Wladimir Brito: “Com este Código Eleitoral, a imprensa está de mãos atadas” 16 Janeiro 2011

O Código Eleitoral, no que toca à imprensa, tem preceitos que são “manifestamente inconstitucionais”, diz o jurista Wladimir Brito, tido como o “pai” da Constituição de Cabo Verde. Entrevistado via telefone por A Semana, a propósito das recentes decisões da Comissão Nacional de Eleições, Brito vem confirmar o que já se suspeitava: a coima que a CNE aplicou a este jornal briga com o direito à liberdade de informação e opinião. Mas as “aberrações” não ficam por aqui.

Wladimir Brito: “Com este Código Eleitoral, a imprensa está de mãos atadas”

A CNE tem vindo a aplicar coimas aos jornais por falta de isenção, ao abrigo do novo Código Eleitoral (CE).
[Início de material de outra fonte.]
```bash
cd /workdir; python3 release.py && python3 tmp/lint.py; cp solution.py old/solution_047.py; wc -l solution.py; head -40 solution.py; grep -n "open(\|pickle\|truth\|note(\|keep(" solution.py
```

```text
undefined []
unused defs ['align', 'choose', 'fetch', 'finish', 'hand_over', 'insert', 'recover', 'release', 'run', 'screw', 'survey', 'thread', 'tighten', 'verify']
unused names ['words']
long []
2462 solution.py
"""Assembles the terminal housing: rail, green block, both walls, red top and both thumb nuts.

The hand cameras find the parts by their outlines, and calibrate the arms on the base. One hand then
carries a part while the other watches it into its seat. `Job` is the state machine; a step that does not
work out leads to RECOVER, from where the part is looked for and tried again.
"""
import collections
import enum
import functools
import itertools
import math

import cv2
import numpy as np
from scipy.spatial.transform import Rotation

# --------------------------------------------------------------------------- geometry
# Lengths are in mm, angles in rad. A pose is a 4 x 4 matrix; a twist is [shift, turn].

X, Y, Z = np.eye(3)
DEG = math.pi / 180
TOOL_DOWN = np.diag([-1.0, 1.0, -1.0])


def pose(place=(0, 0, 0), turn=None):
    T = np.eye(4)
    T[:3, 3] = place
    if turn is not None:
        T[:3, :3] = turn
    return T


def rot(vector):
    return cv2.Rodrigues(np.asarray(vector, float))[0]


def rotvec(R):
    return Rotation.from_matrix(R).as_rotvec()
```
Não estaremos diante de uma restrição do direito à liberdade de informação e opinião assegurado pela Constituição da República (CR)?

Da análise do artigo do CE relativo à liberdade de imprensa, ou seja, o artigo 105 – do meu ponto de vista – o seu número 2, mais precisamente a alínea c), é manifestamente inconstitucional.

E mais: se essa alínea for aplicada à letra, nenhum meio de informação poderá falar ou escrever durante o período de campanha eleitoral. Isto porque proíbe “a propaganda política ou opinião favorável ou desfavorável a candidato, partido, coligação ou lista”. Diante disso, não resta a qualquer um dos media senão dizer - e isto com algum receio também: “hoje há campanha do Partido X em tal sítio”, e ponto final. Mais do que isso não pode fazer por estar impedido de difundir, por “qualquer meio, opinião favorável ou propaganda política”. Ou seja, se o candidato está a fazer propaganda, nenhum jornal pode sequer cobrir esse acto porque está proibido de fazê-lo. É, portanto, um contra-senso.

O mesmo se passa com os artigos de opinião. Estes não podem ser publicados porque podem ser favoráveis ou desfavoráveis a este ou aquele concorrente. É outro contra-senso.

Além da alínea c), há também a alínea e) do mesmo artigo. Esta proíbe a difusão de “qualquer programa com alusão crítica a candidato, partido, coligação ou lista, mesmo que dissimuladamente, excepto tratando-se de debates políticos ou sobre as eleições”. Isto significa, na prática, que a comunicação social só pode cobrir debates políticos. Tudo o resto está proibido!

Ora, sendo assim, os artigos 48 e 60 da CR estão a ser contrariados manifestamente por essas disposições do CE, quando esses artigos da CR garantem a liberdade de imprensa e de opinião, exceptuando, naturalmente, os crimes de honra e ao bom nome, etc. Não nos podemos esquecer que o artigo 48 da CR diz que “todos têm a liberdade de exprimir e divulgar as suas ideias pela palavra, pela imagem ou por qualquer outro meio, ninguém podendo ser inquietado pelas suas opiniões políticas, filosóficas, religiosas ou outras”.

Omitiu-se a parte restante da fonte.